Guru Besar UIN Jakarta: Politik Primordial Masih Mungkin Terjadi, Perlu Dialog Dialektis

Kampus | 21 Desember 2023, 01:00 WIB
Guru Besar UIN Jakarta Prof. J.M. Muslimin, M.A., Ph.D  (Sumber:Humas UIN Jakarta)

JAKARTA, KOMPAS.TV- Politik primordial di Indonesia masih berpotensi muncul di tengah masyarakat. Hal ini disebabkan produk legislasi syariah yang beririsan dengan aspek keindonesiaan dan kemodernan cenderung membuka tafsir ambigu.

Karena itu dibutuhkan pengujian ulang terhadap literasi klasik dipadukan dengan dialog dialektis. 

Demikian disampaikan Prof. J.M. Muslimin, M.A., Ph.D dalam pidato pengukuhan guru besar bidang politik hukum Islam di UIN Syarif Hidayatullah dengan judul “Siyasah Syar’iyah Dialektis: Refleksi Pergumulan Ruang Publik dan Deideologisasi Hukum Islam Indonesia” di Auditorium Prof. Dr. Harun Nasution, UIN Jakarta, Rabu (20/12/2023). 

Lulusan Pondok Pesantren Gontor, Ponorogo, Jawa Timur ini membeberkan potensi perdebatan politik primordial yang ekstrem terbuka terjadi dalam praktik politik di Indonesia.

“Perdebatan politik primordial yang lebih fundamental dari adu wacana panas seperti saat Pilkada DKI Jakarta, sangat mungkin terjadi,” ujar lulusan Universitas Leiden, Belanda, dan Universitas Hamburg, Jerman itu.

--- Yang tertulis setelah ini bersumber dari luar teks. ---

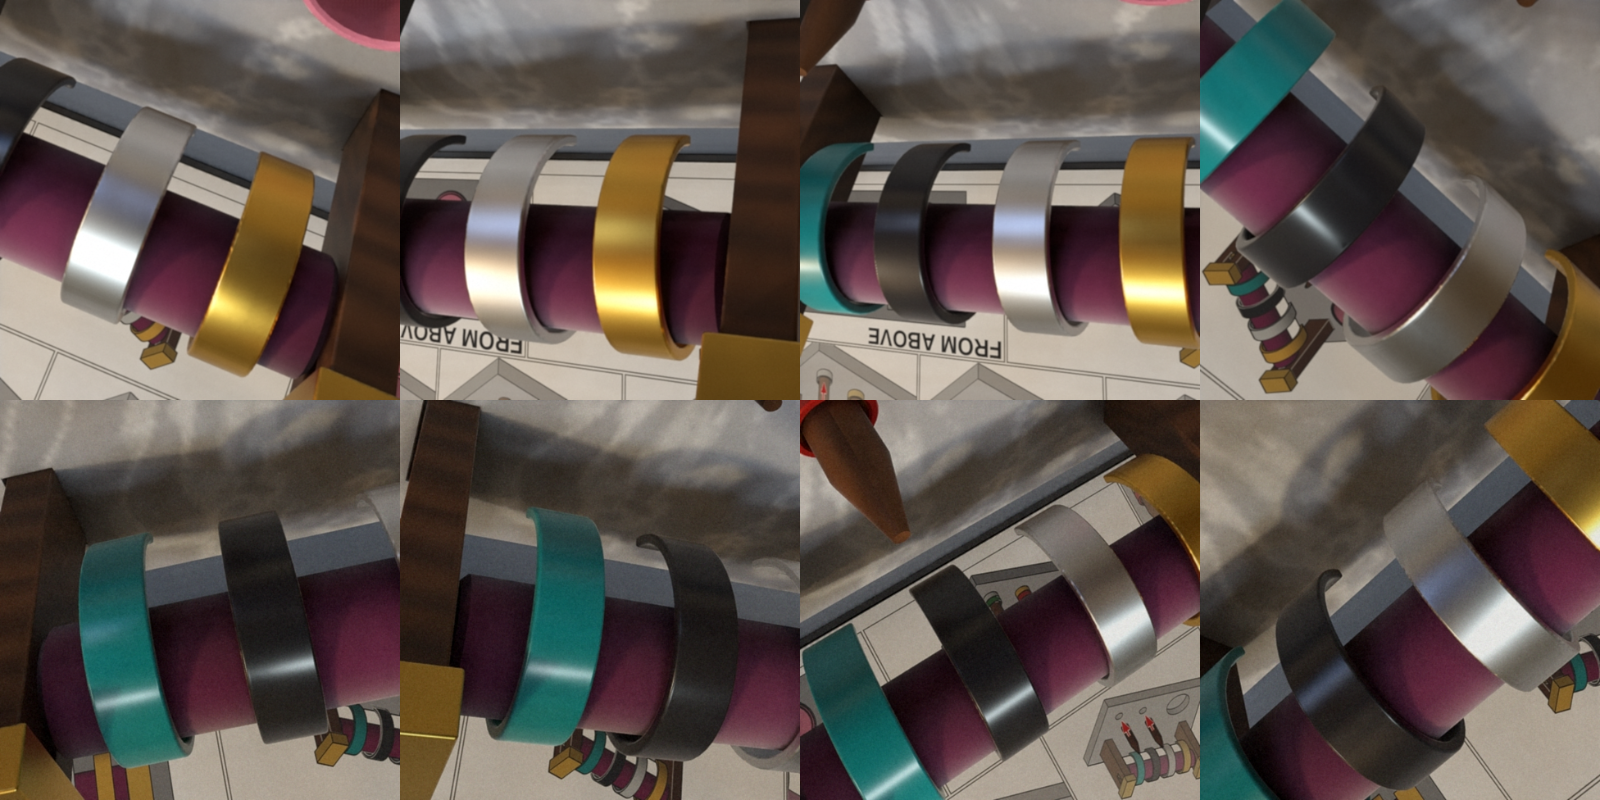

Dia beralasan, potensi tersebut muncul lantaran produk legislasi syariah beririsan dengan aspek keindonesiaan dan modern yang cenderung membuka tafsir yang kabur termasuk terhadap tafsir tekstual syariah.

Dia menyebutkan kesepakatan awal tentang relasi syariah dan negara yang mewujud melalui Pancasila sebagai dasar negara, dalam batas tertentu bersifat modus vivendi.  

“Jadi dalam batas tertentu, Pancasila bersifat penyelesaian taktis di atas permukaan atau modus vivendi, yang  diikuti oleh produk regulasi lainnya,” ungkap Ketua Program Studi Program Doktor Pengkajian Islam di Sekolah Pascasarjana UIN Jakarta itu. 

Baca Juga: Khotbah Iduladha Guru Besar UIN Jakarta di Masjid At-Tin: Jaga Harmoni Sambut Pesta Demokrasi

Atas kondisi tersebut, JM Muslimin berpendapat dialektika ekstrem yang dipicu interpretasi regulasi yang berbasis kesyariahan di ruang publik berpotensi terjadi. Karena itu, ia menyebutkan pengujian kembali terhadap literasi klasik dalam perspektif Al-Qardhowi dan konsep dialog dialektis perspektif Habermas dapat menjadi jembatan kogniitf yang dapat memperkaya  perspektif seraya  mencari solusi yang berkelanjutan.